Seoul, Sept 6: South Korea will inject an additional 4.5 trillion won ($3.78 billion) into Seoulbank to make it more attractive to foreign investors, the government's financial watchdog said.The move Friday came three days after talks broke down between the government and HSBC Holdings PLC of the United Kingdom, which was bidding for a controlling stake in Seoulbank.
The Financial Supervisory Commission declared the bank a "weak financial institution," allowing the government to order capital reduction and inject public funds.
Two state financial firms, Korea Deposit Insurance Corp. and Korea Asset Management Corp, will inject the funds later this month, including 1.1 trillion won for purchase of the bank's bad loans.
As of the end of June, Seoulbank had 27 trillion won in total assets, compared with 27.3 trillion won in debts. The commission also said US investment bank Morgan Stanley Dean Witter & Co, Seoulbank's financial adviser, was seeking new management for the bank.
The commission and HSBCsigned a memorandum of understanding in February that called for the latter to buy a 70 per cent stake in Seoulbank for $700 million, with the Seoul government keeping the remaining 30 per cent. They missed an original deadline of May 30, but continued talks. The two sides differed over the amount of bad loans that the government would have covered after selling the majority interest in Seoulbank.

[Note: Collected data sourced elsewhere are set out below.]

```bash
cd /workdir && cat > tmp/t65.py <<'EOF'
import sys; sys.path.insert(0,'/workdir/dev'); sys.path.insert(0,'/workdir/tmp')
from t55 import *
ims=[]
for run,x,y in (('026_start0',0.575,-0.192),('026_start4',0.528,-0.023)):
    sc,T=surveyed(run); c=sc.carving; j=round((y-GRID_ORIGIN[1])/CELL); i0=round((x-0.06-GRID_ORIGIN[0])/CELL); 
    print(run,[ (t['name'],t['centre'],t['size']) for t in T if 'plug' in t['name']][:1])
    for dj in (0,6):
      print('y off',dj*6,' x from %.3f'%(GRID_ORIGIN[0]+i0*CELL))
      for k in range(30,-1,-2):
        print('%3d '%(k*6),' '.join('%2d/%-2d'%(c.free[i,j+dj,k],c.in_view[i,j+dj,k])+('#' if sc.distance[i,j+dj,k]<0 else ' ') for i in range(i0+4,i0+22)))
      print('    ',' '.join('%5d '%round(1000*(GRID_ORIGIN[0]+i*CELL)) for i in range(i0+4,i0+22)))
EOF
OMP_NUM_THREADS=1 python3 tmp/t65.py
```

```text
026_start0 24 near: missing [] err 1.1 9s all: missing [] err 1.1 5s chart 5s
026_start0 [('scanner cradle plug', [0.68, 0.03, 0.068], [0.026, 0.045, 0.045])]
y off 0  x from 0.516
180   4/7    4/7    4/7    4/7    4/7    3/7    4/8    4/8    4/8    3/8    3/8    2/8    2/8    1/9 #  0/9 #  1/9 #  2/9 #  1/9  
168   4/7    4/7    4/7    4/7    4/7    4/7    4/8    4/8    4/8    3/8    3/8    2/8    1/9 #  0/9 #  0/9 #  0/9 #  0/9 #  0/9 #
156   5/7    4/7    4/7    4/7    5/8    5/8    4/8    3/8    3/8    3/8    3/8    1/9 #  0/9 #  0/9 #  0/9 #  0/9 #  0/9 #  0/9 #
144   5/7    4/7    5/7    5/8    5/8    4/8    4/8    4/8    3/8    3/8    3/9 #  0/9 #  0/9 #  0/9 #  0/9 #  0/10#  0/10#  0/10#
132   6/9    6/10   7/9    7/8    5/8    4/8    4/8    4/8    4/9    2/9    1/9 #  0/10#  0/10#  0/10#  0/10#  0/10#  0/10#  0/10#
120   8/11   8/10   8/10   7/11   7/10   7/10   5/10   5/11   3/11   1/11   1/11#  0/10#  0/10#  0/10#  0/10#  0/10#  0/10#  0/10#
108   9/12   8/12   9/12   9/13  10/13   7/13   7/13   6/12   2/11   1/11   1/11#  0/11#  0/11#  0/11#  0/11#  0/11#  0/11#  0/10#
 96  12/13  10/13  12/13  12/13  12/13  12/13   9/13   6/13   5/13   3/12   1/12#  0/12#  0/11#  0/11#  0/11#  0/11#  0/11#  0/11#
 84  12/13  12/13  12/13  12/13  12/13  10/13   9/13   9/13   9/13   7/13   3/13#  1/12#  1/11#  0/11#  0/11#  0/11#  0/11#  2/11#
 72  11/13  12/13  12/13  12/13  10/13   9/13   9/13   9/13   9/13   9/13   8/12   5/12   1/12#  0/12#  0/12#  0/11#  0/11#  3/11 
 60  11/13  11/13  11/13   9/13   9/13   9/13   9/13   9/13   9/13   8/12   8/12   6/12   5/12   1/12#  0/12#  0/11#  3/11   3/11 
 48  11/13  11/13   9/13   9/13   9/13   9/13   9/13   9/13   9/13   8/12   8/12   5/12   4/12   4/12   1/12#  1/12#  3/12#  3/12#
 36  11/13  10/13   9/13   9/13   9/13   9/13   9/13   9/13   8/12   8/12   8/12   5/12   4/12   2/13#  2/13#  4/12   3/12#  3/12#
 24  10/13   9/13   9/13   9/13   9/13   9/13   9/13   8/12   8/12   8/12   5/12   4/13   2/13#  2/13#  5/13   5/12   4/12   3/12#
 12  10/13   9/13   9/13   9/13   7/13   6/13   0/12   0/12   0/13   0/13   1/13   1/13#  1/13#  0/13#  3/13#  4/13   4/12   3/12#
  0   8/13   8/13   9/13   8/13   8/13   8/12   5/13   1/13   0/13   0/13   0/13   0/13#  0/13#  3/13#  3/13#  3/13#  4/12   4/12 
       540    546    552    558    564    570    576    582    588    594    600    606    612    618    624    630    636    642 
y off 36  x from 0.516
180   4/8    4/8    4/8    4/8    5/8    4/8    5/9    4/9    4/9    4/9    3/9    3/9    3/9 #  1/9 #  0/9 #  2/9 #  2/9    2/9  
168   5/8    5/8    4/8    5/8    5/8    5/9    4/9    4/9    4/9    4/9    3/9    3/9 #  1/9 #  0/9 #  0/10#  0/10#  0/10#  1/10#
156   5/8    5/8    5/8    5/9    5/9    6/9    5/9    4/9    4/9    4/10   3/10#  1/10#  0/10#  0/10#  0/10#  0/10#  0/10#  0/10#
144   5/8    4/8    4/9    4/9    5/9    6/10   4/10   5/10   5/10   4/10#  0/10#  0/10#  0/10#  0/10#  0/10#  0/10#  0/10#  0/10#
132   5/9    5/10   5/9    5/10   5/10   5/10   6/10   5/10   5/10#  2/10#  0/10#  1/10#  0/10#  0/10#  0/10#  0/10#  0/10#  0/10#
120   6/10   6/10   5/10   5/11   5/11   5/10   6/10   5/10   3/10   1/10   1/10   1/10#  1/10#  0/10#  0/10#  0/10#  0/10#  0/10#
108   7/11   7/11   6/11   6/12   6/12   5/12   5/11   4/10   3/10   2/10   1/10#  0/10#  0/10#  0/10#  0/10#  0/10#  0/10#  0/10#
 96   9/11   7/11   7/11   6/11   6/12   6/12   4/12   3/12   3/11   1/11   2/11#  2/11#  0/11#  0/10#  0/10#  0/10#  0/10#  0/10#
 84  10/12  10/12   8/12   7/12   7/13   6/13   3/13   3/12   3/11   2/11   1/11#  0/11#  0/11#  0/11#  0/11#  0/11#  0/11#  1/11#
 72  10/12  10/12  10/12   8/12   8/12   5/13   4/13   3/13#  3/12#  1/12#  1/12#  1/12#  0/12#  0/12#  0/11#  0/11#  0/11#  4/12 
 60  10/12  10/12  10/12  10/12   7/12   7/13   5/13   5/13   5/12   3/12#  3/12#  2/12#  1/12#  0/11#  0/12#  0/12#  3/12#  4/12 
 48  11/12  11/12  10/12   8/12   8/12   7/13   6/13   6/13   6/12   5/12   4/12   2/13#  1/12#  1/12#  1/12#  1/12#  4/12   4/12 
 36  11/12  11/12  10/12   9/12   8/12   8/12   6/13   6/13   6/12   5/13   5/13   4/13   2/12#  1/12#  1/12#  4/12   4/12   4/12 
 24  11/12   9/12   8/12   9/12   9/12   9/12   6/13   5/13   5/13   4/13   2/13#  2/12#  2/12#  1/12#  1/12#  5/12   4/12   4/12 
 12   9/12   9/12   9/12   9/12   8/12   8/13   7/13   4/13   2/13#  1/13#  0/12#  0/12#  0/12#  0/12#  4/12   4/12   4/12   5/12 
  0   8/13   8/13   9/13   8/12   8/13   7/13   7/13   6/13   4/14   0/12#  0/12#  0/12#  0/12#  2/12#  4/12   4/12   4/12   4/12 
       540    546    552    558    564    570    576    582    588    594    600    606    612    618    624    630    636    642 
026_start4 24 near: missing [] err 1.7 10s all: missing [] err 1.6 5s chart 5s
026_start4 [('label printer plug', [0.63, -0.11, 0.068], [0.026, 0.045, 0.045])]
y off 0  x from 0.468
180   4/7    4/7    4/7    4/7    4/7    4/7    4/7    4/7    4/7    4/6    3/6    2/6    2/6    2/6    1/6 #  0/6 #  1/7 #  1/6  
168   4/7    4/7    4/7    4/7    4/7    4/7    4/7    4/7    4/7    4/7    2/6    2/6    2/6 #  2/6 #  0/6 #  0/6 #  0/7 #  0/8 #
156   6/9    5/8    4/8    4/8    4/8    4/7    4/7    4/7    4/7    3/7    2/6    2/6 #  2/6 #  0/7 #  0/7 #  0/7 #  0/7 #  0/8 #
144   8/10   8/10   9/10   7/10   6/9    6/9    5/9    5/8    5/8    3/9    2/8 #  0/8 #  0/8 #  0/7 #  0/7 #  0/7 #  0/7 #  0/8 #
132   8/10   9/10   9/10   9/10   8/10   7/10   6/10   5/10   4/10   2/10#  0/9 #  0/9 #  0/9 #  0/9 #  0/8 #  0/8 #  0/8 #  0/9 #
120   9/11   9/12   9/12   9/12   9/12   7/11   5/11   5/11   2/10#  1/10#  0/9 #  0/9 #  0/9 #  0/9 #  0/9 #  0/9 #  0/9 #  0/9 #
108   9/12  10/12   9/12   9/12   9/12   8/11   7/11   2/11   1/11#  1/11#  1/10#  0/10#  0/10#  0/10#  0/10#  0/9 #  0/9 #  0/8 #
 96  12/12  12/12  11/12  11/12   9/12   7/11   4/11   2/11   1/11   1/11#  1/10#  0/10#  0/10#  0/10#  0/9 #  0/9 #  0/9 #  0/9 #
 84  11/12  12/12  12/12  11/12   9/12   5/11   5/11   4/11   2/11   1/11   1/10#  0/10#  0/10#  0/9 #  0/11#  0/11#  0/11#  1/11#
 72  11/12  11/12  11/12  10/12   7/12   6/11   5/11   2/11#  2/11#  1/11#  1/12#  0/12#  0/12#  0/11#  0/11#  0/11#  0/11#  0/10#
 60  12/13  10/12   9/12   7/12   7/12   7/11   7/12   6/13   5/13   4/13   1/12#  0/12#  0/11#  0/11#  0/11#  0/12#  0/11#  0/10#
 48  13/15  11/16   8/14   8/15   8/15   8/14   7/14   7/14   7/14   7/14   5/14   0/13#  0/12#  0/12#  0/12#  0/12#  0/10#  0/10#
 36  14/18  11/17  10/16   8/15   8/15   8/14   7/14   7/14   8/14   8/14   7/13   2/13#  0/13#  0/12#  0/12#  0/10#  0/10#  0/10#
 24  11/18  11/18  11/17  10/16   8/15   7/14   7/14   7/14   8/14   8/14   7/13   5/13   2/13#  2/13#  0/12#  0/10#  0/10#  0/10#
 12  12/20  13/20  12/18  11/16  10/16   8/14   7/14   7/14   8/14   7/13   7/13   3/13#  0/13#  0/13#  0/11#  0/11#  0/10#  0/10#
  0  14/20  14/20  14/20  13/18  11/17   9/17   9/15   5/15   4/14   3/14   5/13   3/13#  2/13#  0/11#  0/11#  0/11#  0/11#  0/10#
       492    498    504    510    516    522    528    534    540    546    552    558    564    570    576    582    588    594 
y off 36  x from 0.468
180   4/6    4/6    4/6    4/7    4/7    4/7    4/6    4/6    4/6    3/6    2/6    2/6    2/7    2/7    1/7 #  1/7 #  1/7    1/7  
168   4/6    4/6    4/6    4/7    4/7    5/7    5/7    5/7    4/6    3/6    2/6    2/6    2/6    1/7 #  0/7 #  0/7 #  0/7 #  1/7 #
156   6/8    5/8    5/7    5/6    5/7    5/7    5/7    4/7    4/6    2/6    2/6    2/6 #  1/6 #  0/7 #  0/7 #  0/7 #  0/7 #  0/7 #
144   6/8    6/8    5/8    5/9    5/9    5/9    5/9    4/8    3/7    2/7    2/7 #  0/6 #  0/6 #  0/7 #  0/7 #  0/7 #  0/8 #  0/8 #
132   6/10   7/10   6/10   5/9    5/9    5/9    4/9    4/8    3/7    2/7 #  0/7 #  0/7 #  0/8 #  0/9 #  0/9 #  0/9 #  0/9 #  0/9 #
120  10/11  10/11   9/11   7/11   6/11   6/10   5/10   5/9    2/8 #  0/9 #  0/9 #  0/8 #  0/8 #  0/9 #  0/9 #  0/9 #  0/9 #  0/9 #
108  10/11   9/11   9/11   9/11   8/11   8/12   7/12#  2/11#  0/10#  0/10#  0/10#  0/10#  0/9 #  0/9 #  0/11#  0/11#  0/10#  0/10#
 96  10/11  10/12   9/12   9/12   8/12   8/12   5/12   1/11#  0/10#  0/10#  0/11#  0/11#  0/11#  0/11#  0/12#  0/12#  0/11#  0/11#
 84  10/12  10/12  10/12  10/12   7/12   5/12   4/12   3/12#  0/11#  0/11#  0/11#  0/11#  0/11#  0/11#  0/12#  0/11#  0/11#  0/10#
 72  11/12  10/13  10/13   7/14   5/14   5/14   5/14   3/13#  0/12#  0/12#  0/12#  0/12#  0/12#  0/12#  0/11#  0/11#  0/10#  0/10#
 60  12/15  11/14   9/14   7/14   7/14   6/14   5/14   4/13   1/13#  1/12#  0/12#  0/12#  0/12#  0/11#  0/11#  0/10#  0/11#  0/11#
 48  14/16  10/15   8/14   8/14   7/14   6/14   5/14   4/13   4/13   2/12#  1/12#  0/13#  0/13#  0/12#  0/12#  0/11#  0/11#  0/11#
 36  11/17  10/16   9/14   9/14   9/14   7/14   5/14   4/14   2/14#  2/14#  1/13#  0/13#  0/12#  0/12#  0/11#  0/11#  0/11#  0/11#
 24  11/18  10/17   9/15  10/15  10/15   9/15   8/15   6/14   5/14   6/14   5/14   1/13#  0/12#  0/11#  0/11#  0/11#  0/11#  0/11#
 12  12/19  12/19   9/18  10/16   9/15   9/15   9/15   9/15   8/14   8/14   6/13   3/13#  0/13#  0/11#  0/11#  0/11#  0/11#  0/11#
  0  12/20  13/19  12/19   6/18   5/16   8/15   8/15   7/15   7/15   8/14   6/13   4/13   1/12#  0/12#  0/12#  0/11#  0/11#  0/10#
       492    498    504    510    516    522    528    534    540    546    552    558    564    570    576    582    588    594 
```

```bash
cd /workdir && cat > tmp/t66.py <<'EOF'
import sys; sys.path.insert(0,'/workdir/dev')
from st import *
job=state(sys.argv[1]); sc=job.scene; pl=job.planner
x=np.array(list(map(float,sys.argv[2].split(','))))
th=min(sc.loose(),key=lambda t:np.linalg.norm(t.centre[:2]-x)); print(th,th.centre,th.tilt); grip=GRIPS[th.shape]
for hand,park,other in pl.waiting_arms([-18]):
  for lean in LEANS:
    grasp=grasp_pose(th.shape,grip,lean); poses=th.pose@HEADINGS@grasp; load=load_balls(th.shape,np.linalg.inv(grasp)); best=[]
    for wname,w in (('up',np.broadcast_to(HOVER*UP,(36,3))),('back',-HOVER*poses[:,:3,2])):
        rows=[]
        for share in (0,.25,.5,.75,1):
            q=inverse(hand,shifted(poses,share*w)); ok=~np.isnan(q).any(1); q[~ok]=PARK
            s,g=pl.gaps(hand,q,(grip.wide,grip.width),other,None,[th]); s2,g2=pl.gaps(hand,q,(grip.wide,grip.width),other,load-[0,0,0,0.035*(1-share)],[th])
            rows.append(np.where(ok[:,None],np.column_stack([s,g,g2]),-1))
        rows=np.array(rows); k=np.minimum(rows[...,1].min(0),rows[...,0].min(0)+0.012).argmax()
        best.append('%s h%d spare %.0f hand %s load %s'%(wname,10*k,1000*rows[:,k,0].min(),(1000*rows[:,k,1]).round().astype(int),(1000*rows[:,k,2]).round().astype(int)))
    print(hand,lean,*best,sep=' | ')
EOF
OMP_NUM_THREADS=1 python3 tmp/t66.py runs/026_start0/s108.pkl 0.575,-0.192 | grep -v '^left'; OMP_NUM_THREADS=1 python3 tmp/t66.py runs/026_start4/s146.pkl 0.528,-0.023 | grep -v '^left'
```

The government invested 800 billion won in Seoulbank and 700 billion won in Korea First Bank last year, effectively nationalizing them.
The sale of the two banks was one of the conditions laid down by the International Monetary Fund in exchange for its $58 billion bailout of the South Korean economy.
South Korean President Kim Dae Jung's government insisted on selling the banks to foreigners to demonstrate its willingness to open the cloistered domestic financial sector.